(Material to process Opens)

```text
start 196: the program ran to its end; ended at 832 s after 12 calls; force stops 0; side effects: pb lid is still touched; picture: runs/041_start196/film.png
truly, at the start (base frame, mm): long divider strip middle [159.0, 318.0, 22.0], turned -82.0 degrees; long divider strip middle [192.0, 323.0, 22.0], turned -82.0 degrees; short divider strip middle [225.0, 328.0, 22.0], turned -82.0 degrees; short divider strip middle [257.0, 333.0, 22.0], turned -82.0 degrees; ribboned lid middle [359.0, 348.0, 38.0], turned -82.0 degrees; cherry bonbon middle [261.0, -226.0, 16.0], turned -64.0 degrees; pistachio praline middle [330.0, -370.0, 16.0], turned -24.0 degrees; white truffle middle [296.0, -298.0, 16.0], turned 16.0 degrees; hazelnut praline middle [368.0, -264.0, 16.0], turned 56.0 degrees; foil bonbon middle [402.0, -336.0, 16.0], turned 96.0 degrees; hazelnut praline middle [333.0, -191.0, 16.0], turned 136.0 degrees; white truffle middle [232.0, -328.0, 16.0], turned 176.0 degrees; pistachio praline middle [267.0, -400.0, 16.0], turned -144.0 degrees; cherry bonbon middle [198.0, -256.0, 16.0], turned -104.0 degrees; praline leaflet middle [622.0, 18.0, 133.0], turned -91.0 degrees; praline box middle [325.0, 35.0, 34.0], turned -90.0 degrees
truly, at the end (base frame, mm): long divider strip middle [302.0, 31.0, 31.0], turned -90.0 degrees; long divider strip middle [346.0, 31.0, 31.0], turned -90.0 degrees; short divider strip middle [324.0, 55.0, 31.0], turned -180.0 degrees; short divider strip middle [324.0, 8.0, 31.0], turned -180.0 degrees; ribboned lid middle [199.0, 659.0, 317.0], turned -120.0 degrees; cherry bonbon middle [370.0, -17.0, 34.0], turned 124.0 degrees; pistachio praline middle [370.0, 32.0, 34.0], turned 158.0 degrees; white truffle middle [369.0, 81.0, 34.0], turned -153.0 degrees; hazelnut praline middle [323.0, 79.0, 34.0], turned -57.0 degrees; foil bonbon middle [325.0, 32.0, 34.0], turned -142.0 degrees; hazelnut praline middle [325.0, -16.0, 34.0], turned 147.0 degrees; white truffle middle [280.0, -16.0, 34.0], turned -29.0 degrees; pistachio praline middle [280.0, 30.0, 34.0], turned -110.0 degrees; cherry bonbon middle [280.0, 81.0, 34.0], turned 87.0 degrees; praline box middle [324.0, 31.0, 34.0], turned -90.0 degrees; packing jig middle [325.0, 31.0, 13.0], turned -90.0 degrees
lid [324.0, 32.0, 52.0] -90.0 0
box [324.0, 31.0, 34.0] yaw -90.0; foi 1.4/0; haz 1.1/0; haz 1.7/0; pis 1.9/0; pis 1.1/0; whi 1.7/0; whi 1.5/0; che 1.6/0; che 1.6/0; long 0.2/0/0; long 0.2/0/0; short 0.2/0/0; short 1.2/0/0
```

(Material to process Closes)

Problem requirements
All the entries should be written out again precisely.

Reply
```text
start 196: the program ran to its end; ended at 832 s after 12 calls; force stops 0; side effects: pb lid is still touched; picture: runs/041_start196/film.png
truly, at the start (base frame, mm): long divider strip middle [159.0, 318.0, 22.0], turned -82.0 degrees; long divider strip middle [192.0, 323.0, 22.0], turned -82.0 degrees; short divider strip middle [225.0, 328.0, 22.0], turned -82.0 degrees; short divider strip middle [257.0, 333.0, 22.0], turned -82.0 degrees; ribboned lid middle [359.0, 348.0, 38.0], turned -82.0 degrees; cherry bonbon middle [261.0, -226.0, 16.0], turned -64.0 degrees; pistachio praline middle [330.0, -370.0, 16.0], turned -24.0 degrees; white truffle middle [296.0, -298.0, 16.0], turned 16.0 degrees; hazelnut praline middle [368.0, -264.0, 16.0], turned 56.0 degrees; foil bonbon middle [402.0, -336.0, 16.0], turned 96.0 degrees; hazelnut praline middle [333.0, -191.0, 16.0], turned 136.0 degrees; white truffle middle [232.0, -328.0, 16.0], turned 176.0 degrees; pistachio praline middle [267.0, -400.0, 16.0], turned -144.0 degrees; cherry bonbon middle [198.0, -256.0, 16.0], turned -104.0 degrees; praline leaflet middle [622.0, 18.0, 133.0], turned -91.0 degrees; praline box middle [325.0, 35.0, 34.0], turned -90.0 degrees
truly, at the end (base frame, mm): long divider strip middle [302.0, 31.0, 31.0], turned -90.0 degrees; long divider strip middle [346.0, 31.0, 31.0], turned -90.0 degrees; short divider strip middle [324.0, 55.0, 31.0], turned -180.0 degrees; short divider strip middle [324.0, 8.0, 31.0], turned -180.0 degrees; ribboned lid middle [199.0, 659.0, 317.0], turned -120.0 degrees; cherry bonbon middle [370.0, -17.0, 34.0], turned 124.0 degrees; pistachio praline middle [370.0, 32.0, 34.0], turned 158.0 degrees; white truffle middle [369.0, 81.0, 34.0], turned -153.0 degrees; hazelnut praline middle [323.0, 79.0, 34.0], turned -57.0 degrees; foil bonbon middle [325.0, 32.0, 34.0], turned -142.0 degrees; hazelnut praline middle [325.0, -16.0, 34.0], turned 147.0 degrees; white truffle middle [280.0, -16.0, 34.0], turned -29.0 degrees; pistachio praline middle [280.0, 30.0, 34.0], turned -110.0 degrees; cherry bonbon middle [280.0, 81.0, 34.0], turned 87.0 degrees; praline box middle [324.0, 31.0, 34.0], turned -90.0 degrees; packing jig middle [325.0, 31.0, 13.0], turned -90.0 degrees
lid [324.0, 32.0, 52.0] -90.0 0
box [324.0, 31.0, 34.0] yaw -90.0; foi 1.4/0; haz 1.1/0; haz 1.7/0; pis 1.9/0; pis 1.1/0; whi 1.7/0; whi 1.5/0; che 1.6/0; che 1.6/0; long 0.2/0/0; long 0.2/0/0; short 0.2/0/0; short 1.2/0/0
```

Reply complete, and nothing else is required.